Les choses bougent au Pays de Galles ! Au cours de l’année passée, suite au Brexit d’abord, puis à la pandémie, nous avons pu assister à une énorme poussée du nationalisme anglais. Certains politiciens anglais sont même allés jusqu’à proposer l’abolition pure et simple de l’autonomie galloise et la dissolution du Senedd (parlement gallois), ce qui évidemment a rendu les Gallois furieux et a eu un immense impact sur l’opinion publique au Pays de Galles.
Au cours de la même période, l’organisation transpartisane, Yes Cymru, a vu le nombre de ses adhérents grimper de 2000 à 18 500. De plus, des sondages d’opinion ont donné une estimation de 32 % d’intentions de vote en faveur de l’indépendance, ce qui au Pays de Galles est à la fois nouveau et absolument incroyable.
Prenant tous ces événements en compte et aussi parce qu’ils étaient d’avis « que le temps était venu de définir une constitution rassemblant tout ce qu’ils pensaient être les valeurs et les principes du Pays de galles », le Dr Huw Evans, un ancien juriste du gouvernement gallois ayant contribué à l’élaboration du « Government of Wales Act » de 1998 qui a permis l’autonomie (il enseigne maintenant à l’Université Métropolitaine de Cardiff) et le Dr Alan Sandry, maître de conférences à l’École de Gestion de l’Université de Swansea, ont co-écrit la Proposition de Constitution Galloise.
En plein milieu d’une pandémie mondiale, il s’est bien sûr trouvé des gens pour soutenir que ce n’était pas le bon moment, que le projet était hors de propos. La réponse des auteurs a été à la fois simple et extrêmement efficace. Elle devrait être une source d’inspiration pour toutes les petites nations : la recherche de la démocratie vient toujours à propos…
Ils insistent sur le fait que leur travail ne doit pas être considéré comme un texte fini, écrit une fois pour toutes, mais au contraire un travail en cours dont le but est de promouvoir et de documenter la discussion sur la façon dont un Pays de Galles indépendant pourrait et devrait fonctionner.
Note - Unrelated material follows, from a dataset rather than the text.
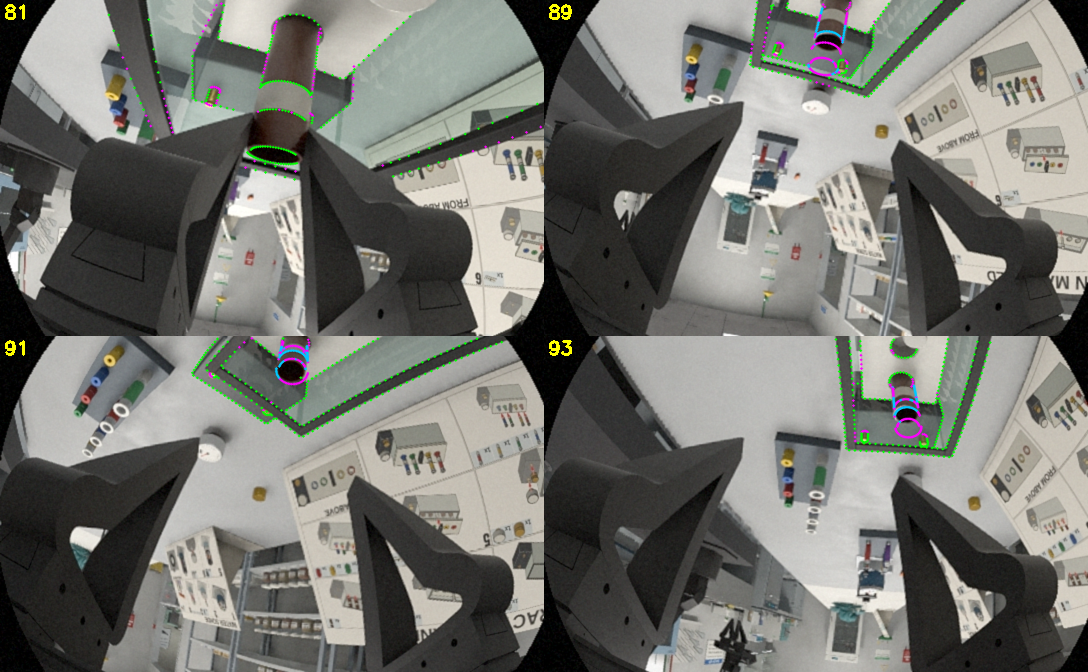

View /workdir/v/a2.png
Leur autre but, non moins important, est d’aider à définir et identifier des valeurs essentielles qui sont au cœur du projet de constitution : « La souveraineté devrait être aux mains du peuple gallois et le pouvoir d’État et l’autorité seraient issus de cette volonté souveraine » art.1.
Le Dr Alan Sandry, inspiré par des discussions avec Daniel Turp, politicien québécois et professeur de droit à l’Université de Montréal, insiste sur le fait qu’une constitution devrait faire partie de chaque citoyen, basée sur des valeurs le représentant en tant que peuple, et non pas imposée d’en haut.
Leur projet propose de remplacer la monarchie constitutionnelle par une république démocratique, avec un président élu, mais politiquement neutre, qui n’appartiendrait pas à un parti et dont le rôle serait de représenter la nation dans son ensemble.
Parmi les principes les plus importants jetant les fondations de leur travail, on pourrait citer : la démocratie, la protection des droits de la personne et des libertés fondamentales, la promotion de la qualité de vie et du développement durable, la justice sociale et l’égalité devant la loi.
De tous les principes énoncés, l’un d’entre eux est complètement nouveau et mérite que l’on s’y attarde. Les auteurs l’ont nommé le « principe de vérité », dans l’article 13 de leur projet. Inspiré par l’usage de plus en plus fréquent en politique de mensonges ou de falsification de la réalité, l’exemple le plus récent et le pire étant il y a peu, la négation des résultats électoraux américains par Donald Trump et son incitation à l’émeute, leur but est de rendre les politiciens responsables pénalement pour de telles pratiques dans la conduite des affaires publiques, pratiques jugées dangereuses et vues comme une menace pour la démocratie.
En résumé, le travail des deux auteurs n’a pas seulement pour but de promouvoir débats et discussions sur la possibilité de l’indépendance galloise, mais aussi de déclencher une véritable réflexion sur les principes et les valeurs qui sous-tendraient cette société, qui seraient les lignes directrices de la vie publique galloise.
Car, comme ils l’écrivent eux-mêmes, « l’indépendance n’est pas la condition préalable à la justice sociale »… c’est tellement vrai et malheureusement si souvent perdu de vue dans l’histoire récente.
Dans un article publié par IWA (l’Institut des Affaires Galloises) le Dr Evans et le Dr Sandry concluent par ce commentaire : « Nous espérons que notre contribution est une étincelle qui allumera la discussion sur ce qu’une constitution galloise pourrait être un jour ».
On peut être certain que leur travail a atteint ce but, et pas seulement ! Il a sans doute allumé une étincelle d’espoir et peut être considéré comme un modèle par toutes les nations engagées dans la recherche de leur autonomie et de leur liberté.